Observando todo lo acontecido durante su mandato, y si se quiere, su conducta en años anteriores, como cuando fraguó un golpe de Estado contra Ernesto Samper, hoy su gran amigo y aliado, la conclusión es que el desastre en que estamos es obra de una mente calculadora, de un gran desarrollador del famoso axioma “el fín justifica los medios”.

Con jugadas claves, oportunas y bien pensadas, Santos logró arrastrar tras su despropósito a entidades y personalidades internacionales, sus “buenas formas” y “alcurnia” jugaron a su favor. Hoy tiene en su pecho tantas medallas como Leonid Breznhev. No se puede desconocer su habilidad para rodearse de gente influyente. En el interior, multiplicó por más de 150 a los congresistas tipo la Yidis solitaria con la que han hostigado al expresidente Uribe, enmermelándolos con puestos, partidas presupuestales y canonjías.

Extendió sus maniobras a los altos tribunales de Justicia, logró, gracias a la copiosa y costosa pauta publicitaria oficial el apoyo incondicional de la gran prensa y de periodistas destacados que han mancillado la independencia del oficio. En los últimos días premió la lealtad de Yamid Amat y Daniel Coronell, otorgándoles el Canal Uno de TV. Obtuvo el apoyo de las izquierdas que depusieron sus principios con tal de ver hundido a Uribe Vélez y redimidas a unas guerrillas que llevan en sus corazones.

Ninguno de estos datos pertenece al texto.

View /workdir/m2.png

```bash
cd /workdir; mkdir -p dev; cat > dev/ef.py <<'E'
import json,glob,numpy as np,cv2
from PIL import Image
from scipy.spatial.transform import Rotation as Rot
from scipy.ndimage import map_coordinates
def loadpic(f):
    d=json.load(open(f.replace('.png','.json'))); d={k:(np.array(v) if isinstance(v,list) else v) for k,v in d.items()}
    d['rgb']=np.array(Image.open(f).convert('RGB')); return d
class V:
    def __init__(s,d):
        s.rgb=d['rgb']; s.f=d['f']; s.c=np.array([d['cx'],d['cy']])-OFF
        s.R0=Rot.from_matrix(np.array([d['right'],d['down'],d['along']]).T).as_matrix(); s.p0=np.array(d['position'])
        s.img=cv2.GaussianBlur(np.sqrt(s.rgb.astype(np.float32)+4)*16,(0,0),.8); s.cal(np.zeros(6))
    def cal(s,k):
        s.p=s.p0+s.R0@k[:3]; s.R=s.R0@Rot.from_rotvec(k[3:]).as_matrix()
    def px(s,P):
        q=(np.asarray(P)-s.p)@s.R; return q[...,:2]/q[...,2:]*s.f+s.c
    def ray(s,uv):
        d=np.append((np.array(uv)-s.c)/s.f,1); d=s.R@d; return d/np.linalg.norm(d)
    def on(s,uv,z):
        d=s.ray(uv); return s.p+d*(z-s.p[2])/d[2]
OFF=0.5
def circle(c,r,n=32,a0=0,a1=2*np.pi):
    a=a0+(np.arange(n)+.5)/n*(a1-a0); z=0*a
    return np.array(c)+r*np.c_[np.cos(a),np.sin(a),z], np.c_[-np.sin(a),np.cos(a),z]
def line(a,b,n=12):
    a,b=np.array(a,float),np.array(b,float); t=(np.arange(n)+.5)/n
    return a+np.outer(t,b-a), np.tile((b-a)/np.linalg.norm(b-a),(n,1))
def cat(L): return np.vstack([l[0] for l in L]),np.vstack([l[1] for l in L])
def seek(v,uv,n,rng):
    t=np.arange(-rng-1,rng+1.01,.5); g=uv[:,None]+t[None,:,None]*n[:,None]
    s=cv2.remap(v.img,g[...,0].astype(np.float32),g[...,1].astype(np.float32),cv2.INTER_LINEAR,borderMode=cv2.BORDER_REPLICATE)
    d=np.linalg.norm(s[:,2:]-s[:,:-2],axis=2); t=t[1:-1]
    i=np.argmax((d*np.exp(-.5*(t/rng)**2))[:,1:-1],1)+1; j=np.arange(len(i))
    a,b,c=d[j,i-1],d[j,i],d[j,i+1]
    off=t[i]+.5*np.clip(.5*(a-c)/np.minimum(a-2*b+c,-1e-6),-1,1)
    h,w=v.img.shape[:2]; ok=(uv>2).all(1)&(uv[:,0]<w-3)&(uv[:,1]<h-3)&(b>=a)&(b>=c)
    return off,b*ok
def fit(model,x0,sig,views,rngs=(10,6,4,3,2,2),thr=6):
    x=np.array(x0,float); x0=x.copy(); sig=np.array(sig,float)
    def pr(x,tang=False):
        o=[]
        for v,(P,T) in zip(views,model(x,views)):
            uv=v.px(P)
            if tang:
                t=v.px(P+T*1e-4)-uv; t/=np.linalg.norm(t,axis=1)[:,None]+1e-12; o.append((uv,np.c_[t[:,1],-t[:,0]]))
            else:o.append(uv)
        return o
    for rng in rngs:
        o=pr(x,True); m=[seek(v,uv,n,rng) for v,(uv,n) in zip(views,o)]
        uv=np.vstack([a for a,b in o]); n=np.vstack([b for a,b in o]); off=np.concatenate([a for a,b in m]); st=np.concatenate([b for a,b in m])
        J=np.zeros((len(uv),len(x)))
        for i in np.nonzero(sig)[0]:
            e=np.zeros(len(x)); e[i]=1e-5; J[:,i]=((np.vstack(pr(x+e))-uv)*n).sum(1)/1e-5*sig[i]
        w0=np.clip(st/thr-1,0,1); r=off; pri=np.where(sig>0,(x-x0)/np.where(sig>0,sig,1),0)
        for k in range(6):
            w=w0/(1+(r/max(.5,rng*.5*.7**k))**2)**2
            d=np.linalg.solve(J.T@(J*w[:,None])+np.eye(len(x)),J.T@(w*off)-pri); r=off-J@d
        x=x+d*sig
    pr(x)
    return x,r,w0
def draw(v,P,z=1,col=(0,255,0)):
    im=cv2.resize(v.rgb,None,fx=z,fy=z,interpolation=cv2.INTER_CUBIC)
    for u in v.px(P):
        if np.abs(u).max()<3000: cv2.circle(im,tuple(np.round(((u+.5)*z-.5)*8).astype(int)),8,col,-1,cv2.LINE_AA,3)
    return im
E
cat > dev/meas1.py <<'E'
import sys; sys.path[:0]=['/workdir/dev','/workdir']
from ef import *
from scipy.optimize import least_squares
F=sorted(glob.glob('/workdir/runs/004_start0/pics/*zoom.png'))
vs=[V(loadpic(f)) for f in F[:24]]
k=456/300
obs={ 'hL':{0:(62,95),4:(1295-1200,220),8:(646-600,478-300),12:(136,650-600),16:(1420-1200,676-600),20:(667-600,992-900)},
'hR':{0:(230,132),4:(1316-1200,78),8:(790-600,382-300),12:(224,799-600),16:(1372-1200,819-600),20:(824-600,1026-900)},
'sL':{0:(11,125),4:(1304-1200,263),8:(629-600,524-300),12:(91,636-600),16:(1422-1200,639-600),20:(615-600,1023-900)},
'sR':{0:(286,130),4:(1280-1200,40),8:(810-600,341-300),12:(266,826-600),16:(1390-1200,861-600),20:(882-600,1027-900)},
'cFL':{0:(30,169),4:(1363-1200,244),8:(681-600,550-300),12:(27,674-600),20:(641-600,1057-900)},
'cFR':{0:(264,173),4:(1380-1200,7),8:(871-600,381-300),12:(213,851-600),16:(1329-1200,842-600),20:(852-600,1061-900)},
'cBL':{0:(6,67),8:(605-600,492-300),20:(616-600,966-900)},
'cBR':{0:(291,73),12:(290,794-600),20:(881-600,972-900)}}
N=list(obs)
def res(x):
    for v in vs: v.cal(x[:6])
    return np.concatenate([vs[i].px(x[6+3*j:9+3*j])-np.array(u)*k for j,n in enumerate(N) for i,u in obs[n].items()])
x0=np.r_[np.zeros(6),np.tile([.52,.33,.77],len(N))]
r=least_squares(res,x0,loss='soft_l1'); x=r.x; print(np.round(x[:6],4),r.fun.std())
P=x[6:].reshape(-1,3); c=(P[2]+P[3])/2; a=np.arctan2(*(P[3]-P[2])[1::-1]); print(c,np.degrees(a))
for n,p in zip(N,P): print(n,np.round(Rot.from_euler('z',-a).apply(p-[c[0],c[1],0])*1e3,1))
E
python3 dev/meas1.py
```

Al decidir que el Nuevo Acuerdo Final (NAF) podría ser implementado vía fast-track, tumbando lo que había expresado en el fallo que validó el plebiscito, la Corte Constitucional le entrega poderes de tipo dictatorial a Santos. Ese texto, que no fue fruto de un Pacto Nacional, da  lugar a los siguientes daños y peligros:

  1. El NAF adquiere estatus de tratado internacional, por tanto, será incorporado a la Constitución por 16 años. 2. El método fast-track reduce de 8 a 4 debates los proyectos de reformas constitucional y de 4 a 2 los proyectos de ley provenientes. 3. Los congresistas de ambas cámaras no podrán añadir, corregir, agregar o modificar los proyectos de ley o reforma constitucional que presente el Gobierno. 4. El Congreso creará nuevas circunscripciones electorales en zonas de influencia guerrillera y otorgará a las FARC 5 curules en cada Cámara por dos periodos a partir de 2018. 5. El Congreso autorizará que responsables de crímenes de guerra y de lesa humanidad sean elegibles a las corporaciones públicas y a la presidencia de la República. 6. Se creará una Jurisdicción Especial y un Tribunal de Paz cuyo poder estará por encima de las Cortes Suprema y Constitucional. 7. En herejía constitucional, la Corte arrasó con la supremacía del constituyente primario y con la democracia directa al determinar que refrendación popular (plebiscito) es lo mismo que refrendación por el Congreso. 8. Entra en funciones la Comisión de Verificación conformada por 3 representantes del Gobierno, 3 de las FARC y uno por los gobiernos de Cuba, Venezuela, Noruega y Chile; en esencia es un Cogobierno con las FARC. 8. El presidente coharta y se apropia de funciones del poder legislativo, anula a las Cortes, modifica la Constitución, le da poder constituyente a una guerrilla terrorista, el Congreso se automutila, los grandes medios aplauden la arbitrariedad y califican de enemigos a los críticos y opositores.

Colombia era una democracia promisoria y un país más viable en 2010. La paz a las malas ha revertido aquellos avances. Los poderes de Santos se impusieron “a las malas” aunque “pacíficamente” y con la venia de los poderes afectados.

Darío Acevedo Carmona, 19 de diciembre de 2016.